The point I want to make through this article is that, there are many people who undergo OCD and depression. What I have seen most people do, both educated friends and family alike, is to outcast these people. Tag them with a name, an identity. These people are not necessarily unhappy permanently. They go through waves of intense unhappiness and fear. They act differently from the others. They pursue a thought or an action with vengeance. But they also need understanding, because they are hurting. You can’t expect kids to accept them, but as elders, as family, they should be made to feel comfortable, encouraged to talk out their fears. Its like a toothache, or a migraine. Only difference is it cannot be seen.
Since years, I have made it a point to talk about this with my friends. Some of them understand, some scoff at it saying there’s nothing like depression, its only the strength of will power that’s weak. But that is untrue. Recently, I was reading on what causes OCD and there’s a scientific explanation to why those urges happen, why you can’t control the repetitive and irrational thoughts. Depression is different. It may or may not have a biological reason to it. It may be circumstantial. But nevertheless, it’s a disease.

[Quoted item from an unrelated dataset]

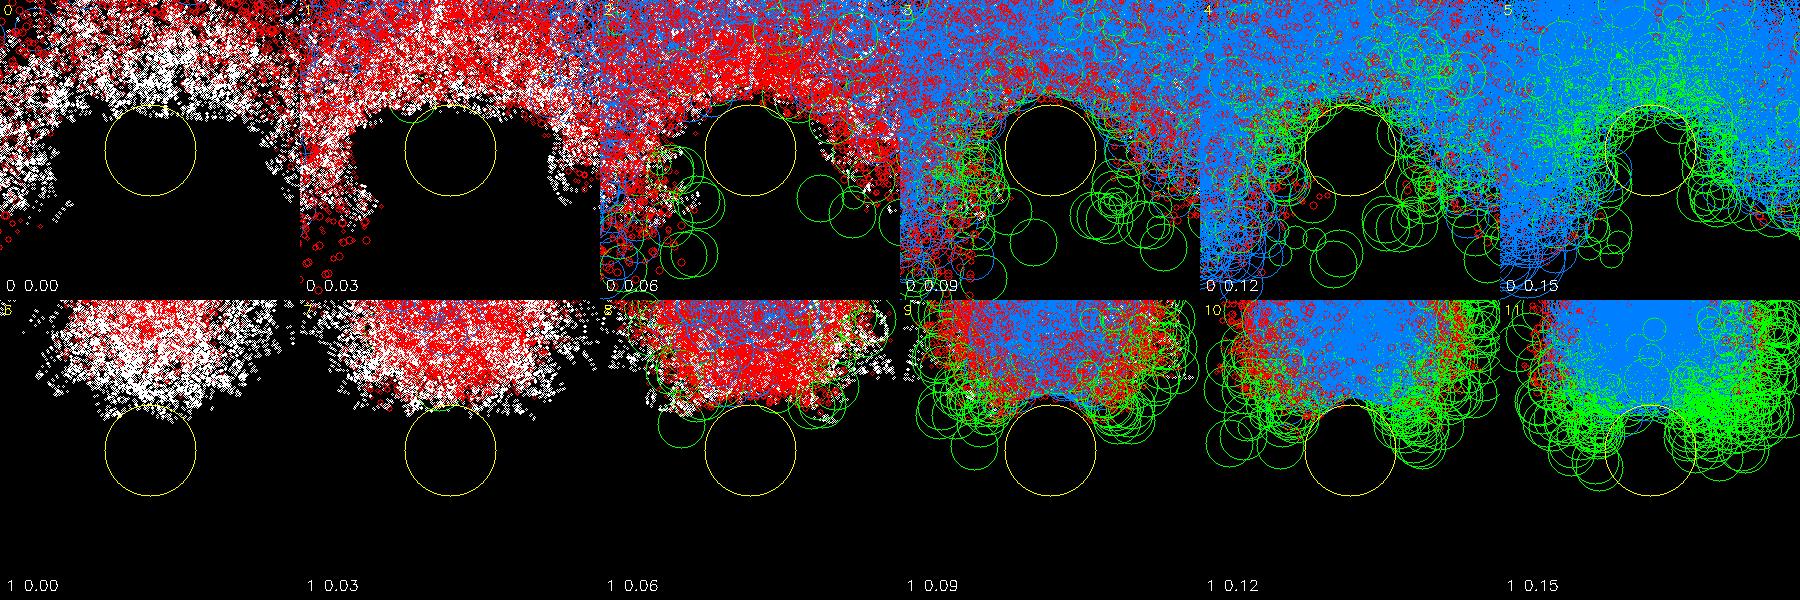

Our society does not recognize mental ailments for being just plain diseases. People are very easily classified as ‘Mad’ or ‘Weird’ , whereas, their problem might be as simple as a common cold or fever’s equivalent in the mind. All of us come across such people, very simply putting, the character of Monica in the series Friends is most of this. We tend to make fun of such people. But this should be stopped. It may not be lethal but it is definitely life changing. I had the good luck of having a very strong willed, sensible and educated family, who understood what the disease is. I did face ridicule from friends. I do resent that. But I am one of the lucky ones who had a family backing. Many have good friends, but many don’t have anyone. It would be good if the next time you come across a person whom you think is a little different in ways and thoughts, instead of judging and categorizing that person, try to see the good, the struggle and the pain within, and try to be a little more understanding. He/She might not have a migraine, but the pain nevertheless is very much there.